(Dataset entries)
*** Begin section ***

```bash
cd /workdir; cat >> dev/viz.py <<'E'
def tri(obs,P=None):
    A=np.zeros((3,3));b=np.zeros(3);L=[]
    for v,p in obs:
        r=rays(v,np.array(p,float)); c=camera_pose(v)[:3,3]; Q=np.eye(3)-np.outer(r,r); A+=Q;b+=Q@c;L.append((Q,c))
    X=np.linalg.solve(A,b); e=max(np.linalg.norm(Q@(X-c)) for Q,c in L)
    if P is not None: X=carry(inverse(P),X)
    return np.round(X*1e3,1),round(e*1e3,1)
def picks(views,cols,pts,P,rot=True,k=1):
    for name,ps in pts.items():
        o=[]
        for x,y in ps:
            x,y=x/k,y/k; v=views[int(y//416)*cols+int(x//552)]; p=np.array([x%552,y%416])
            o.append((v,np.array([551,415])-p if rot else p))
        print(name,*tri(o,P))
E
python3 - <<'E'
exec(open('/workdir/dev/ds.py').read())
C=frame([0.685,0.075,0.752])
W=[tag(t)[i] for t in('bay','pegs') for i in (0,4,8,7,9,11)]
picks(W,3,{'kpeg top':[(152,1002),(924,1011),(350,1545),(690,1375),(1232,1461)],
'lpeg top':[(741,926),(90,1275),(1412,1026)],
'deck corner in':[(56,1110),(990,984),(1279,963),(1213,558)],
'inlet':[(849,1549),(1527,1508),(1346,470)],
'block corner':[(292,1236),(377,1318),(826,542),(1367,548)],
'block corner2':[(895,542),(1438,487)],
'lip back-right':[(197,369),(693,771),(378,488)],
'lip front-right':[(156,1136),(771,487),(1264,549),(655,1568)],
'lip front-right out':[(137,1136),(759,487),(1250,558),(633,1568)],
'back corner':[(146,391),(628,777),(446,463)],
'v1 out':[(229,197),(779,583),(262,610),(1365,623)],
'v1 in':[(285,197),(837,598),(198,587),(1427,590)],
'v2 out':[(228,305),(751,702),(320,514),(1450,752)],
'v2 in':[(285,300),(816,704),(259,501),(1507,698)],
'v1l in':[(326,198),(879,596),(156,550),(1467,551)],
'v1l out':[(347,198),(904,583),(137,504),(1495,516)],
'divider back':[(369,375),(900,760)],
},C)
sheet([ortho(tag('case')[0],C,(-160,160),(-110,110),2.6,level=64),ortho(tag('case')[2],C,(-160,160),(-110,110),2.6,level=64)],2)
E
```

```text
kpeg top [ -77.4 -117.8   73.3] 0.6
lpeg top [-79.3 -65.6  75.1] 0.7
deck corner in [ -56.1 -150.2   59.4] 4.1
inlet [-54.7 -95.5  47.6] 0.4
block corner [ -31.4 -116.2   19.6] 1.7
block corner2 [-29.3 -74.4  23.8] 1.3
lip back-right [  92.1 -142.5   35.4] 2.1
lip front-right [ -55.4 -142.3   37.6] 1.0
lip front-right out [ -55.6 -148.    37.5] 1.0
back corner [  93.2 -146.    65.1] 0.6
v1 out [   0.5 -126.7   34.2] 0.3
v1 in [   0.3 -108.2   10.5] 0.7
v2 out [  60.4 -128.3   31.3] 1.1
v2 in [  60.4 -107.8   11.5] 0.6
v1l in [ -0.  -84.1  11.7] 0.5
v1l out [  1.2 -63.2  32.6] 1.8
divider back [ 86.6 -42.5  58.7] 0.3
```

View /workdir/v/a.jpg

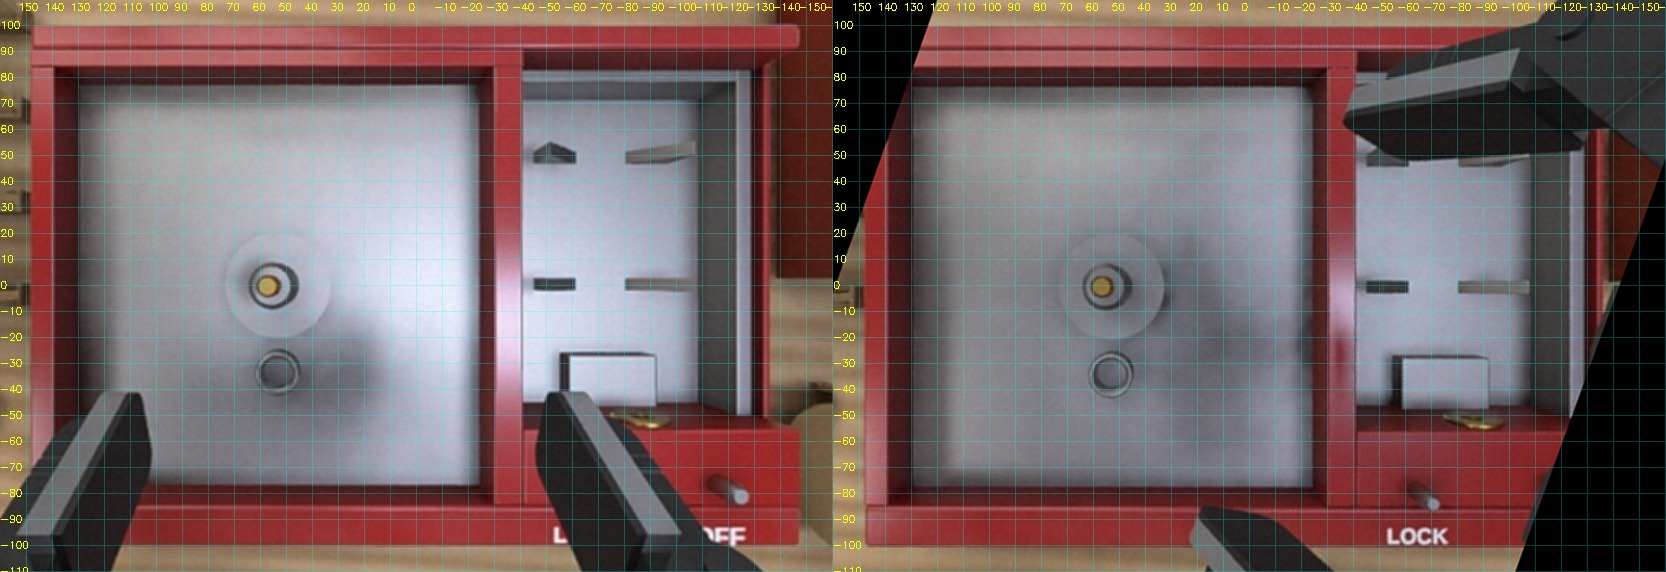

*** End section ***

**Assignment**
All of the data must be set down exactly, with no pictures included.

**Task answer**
```bash
cd /workdir; cat >> dev/viz.py <<'E'
def tri(obs,P=None):
    A=np.zeros((3,3));b=np.zeros(3);L=[]
    for v,p in obs:
        r=rays(v,np.array(p,float)); c=camera_pose(v)[:3,3]; Q=np.eye(3)-np.outer(r,r); A+=Q;b+=Q@c;L.append((Q,c))
    X=np.linalg.solve(A,b); e=max(np.linalg.norm(Q@(X-c)) for Q,c in L)
    if P is not None: X=carry(inverse(P),X)
    return np.round(X*1e3,1),round(e*1e3,1)
def picks(views,cols,pts,P,rot=True,k=1):
    for name,ps in pts.items():
        o=[]
        for x,y in ps:
            x,y=x/k,y/k; v=views[int(y//416)*cols+int(x//552)]; p=np.array([x%552,y%416])
            o.append((v,np.array([551,415])-p if rot else p))
        print(name,*tri(o,P))
E
python3 - <<'E'
exec(open('/workdir/dev/ds.py').read())
C=frame([0.685,0.075,0.752])
W=[tag(t)[i] for t in('bay','pegs') for i in (0,4,8,7,9,11)]
picks(W,3,{'kpeg top':[(152,1002),(924,1011),(350,1545),(690,1375),(1232,1461)],
'lpeg top':[(741,926),(90,1275),(1412,1026)],
'deck corner in':[(56,1110),(990,984),(1279,963),(1213,558)],
'inlet':[(849,1549),(1527,1508),(1346,470)],
'block corner':[(292,1236),(377,1318),(826,542),(1367,548)],
'block corner2':[(895,542),(1438,487)],
'lip back-right':[(197,369),(693,771),(378,488)],
'lip front-right':[(156,1136),(771,487),(1264,549),(655,1568)],
'lip front-right out':[(137,1136),(759,487),(1250,558),(633,1568)],
'back corner':[(146,391),(628,777),(446,463)],
'v1 out':[(229,197),(779,583),(262,610),(1365,623)],
'v1 in':[(285,197),(837,598),(198,587),(1427,590)],
'v2 out':[(228,305),(751,702),(320,514),(1450,752)],
'v2 in':[(285,300),(816,704),(259,501),(1507,698)],
'v1l in':[(326,198),(879,596),(156,550),(1467,551)],
'v1l out':[(347,198),(904,583),(137,504),(1495,516)],
'divider back':[(369,375),(900,760)],
},C)
sheet([ortho(tag('case')[0],C,(-160,160),(-110,110),2.6,level=64),ortho(tag('case')[2],C,(-160,160),(-110,110),2.6,level=64)],2)
E
```

```text
kpeg top [ -77.4 -117.8   73.3] 0.6
lpeg top [-79.3 -65.6  75.1] 0.7
deck corner in [ -56.1 -150.2   59.4] 4.1
inlet [-54.7 -95.5  47.6] 0.4
block corner [ -31.4 -116.2   19.6] 1.7
block corner2 [-29.3 -74.4  23.8] 1.3
lip back-right [  92.1 -142.5   35.4] 2.1
lip front-right [ -55.4 -142.3   37.6] 1.0
lip front-right out [ -55.6 -148.    37.5] 1.0
back corner [  93.2 -146.    65.1] 0.6
v1 out [   0.5 -126.7   34.2] 0.3
v1 in [   0.3 -108.2   10.5] 0.7
v2 out [  60.4 -128.3   31.3] 1.1
v2 in [  60.4 -107.8   11.5] 0.6
v1l in [ -0.  -84.1  11.7] 0.5
v1l out [  1.2 -63.2  32.6] 1.8
divider back [ 86.6 -42.5  58.7] 0.3
```

View /workdir/v/a.jpg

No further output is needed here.